La plaine du Pô, en Italie septentrionale, forme un quadrilatère de 50 000 km2. Aucune barrière naturelle ne semble être présente dans cette plaine entourée par les Alpes, les Apennins et la mer Adriatique : pas de colline, ni de lac ou de marais. Quant au Pô et aux rivières adjacentes, elles sont navigables et peuvent être, ici et là, traversées au moyen de gués.
Pourtant, à la période du Bronzo Medio (1650-1350 av. J.-C), tout comme durant le Bronzo Recente (1350-1180 av. J.-C.), cet espace, qui est homogène sur le plan géomorphologique, semble se subdiviser en deux territoires distincts, du moins du point de vue de la nature et de la forme de l'habitat protohistorique.
Dans la zone centro-orientale de la plaine sont présents en effet de très vastes habitats dont la superficie oscille entre 1 et 30 ha, appelés terramare en Lombardie orientale et en Emilie et Vénétie ou castellieri au Frioul. Ces habitats sont entourés d'un rempart en terre et d'un fossé ; ils sont bâtis à proximité des fleuves et des rivières. Il pourrait s'agir d'une forme de développement architectural et organisationnel du modèle des villages palafittiques datés du Bronze Ancien hérité des interactions culturelles étroites avec les cultures de la cuvette danubienne, aux larges habitats fortifiés.
Dans la zone occidentale de la Plaine (pour laquelle les périodes du Bronzo Medio et Bronzo Recente a été désignée « faciès BINO » pour « facies del Bronzo dell'Italia nordoccidentale »), il n'existe en revanche aucun habitat comparable. Le seul site dont on connait le plan complet, le gisement de Viverone, correspond à un habitat péri-lacustre, d'environ 0,35 ha de surface et qui n'est entouré que de palissades. Les quelques autres sites de plein air identifiés, bien que fouillés seulement partiellement, ne disposent d'aucun des caractères monumentaux des terramare et des castellieri du secteur centro-oriental. Dans la partie occidentale de la Plaine du Pô, la parure et l'armement signalent des liaisons très étroites avec la culture des Tumuli en Allemagne du sud-ouest. Plus encore, le plan de l'habitat de Viverone est comparable à ceux des palafittes suisses et allemands du BzA2.
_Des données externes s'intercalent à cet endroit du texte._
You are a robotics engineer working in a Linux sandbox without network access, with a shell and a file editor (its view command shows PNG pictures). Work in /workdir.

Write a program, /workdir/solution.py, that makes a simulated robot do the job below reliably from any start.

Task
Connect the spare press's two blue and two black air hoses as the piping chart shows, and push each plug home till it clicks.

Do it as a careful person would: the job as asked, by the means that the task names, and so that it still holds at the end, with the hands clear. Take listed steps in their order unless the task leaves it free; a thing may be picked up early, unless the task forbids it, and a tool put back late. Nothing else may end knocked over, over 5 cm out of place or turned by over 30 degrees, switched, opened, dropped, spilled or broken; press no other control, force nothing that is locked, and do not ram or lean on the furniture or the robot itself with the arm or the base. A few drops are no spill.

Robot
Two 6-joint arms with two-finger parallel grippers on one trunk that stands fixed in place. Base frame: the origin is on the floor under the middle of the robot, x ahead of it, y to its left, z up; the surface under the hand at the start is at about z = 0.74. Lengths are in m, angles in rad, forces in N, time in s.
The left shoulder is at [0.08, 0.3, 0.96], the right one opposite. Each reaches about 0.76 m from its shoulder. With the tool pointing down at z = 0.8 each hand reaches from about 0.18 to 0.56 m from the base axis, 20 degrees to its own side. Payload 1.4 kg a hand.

Comment expliquer alors cette absence de larges sites fortifiés à l'ouest ? L'état d'avancée de la recherche n'est pas un argument, puisque les terramare ont été détectés dès le XIXe siècle, au moment de l'installations de grandes exploitations agricoles. Et, à des dates synchrones, la plaine piémontaise et lombarde faisait l'objet de grands travaux pour la construction de chemins de fer ou la mise en cultures des rizières.
Cette dichotomie s'explique-t-elle alors en termes de zones de conservation préférentielle des gisements liée à des processus érosifs, et/ou par des questions de reconnaissance de sites dans le paysage, et/ou enfin parce que les terramare ont été installés sur de précédentes implantations, marquant ainsi plus encore le paysage ?
De façon à explorer cette question, notre communication vise à mettre en regard :
- les données géographiques et géomorphologiques des deux secteurs,
- les informations liées à la réalisation ou non de travaux agricoles, à l'implantation d'habitats modernes, à l'apport d'alluvions et autres phénomènes naturels qui auraient pu effacer ou couvrir les sites dans le secteur occidental.
Les dimensions des habitats, le type de structures délimitant les unités d'habitation, les systèmes de canalisation des eaux, le maillage des sites dans le territoire et leur densité, les structures de sociétés accessibles au travers des informations émanant des nécropoles seront aussi confrontés, de façon à comprendre cette opposition ouest/est dans la plaine du Pô.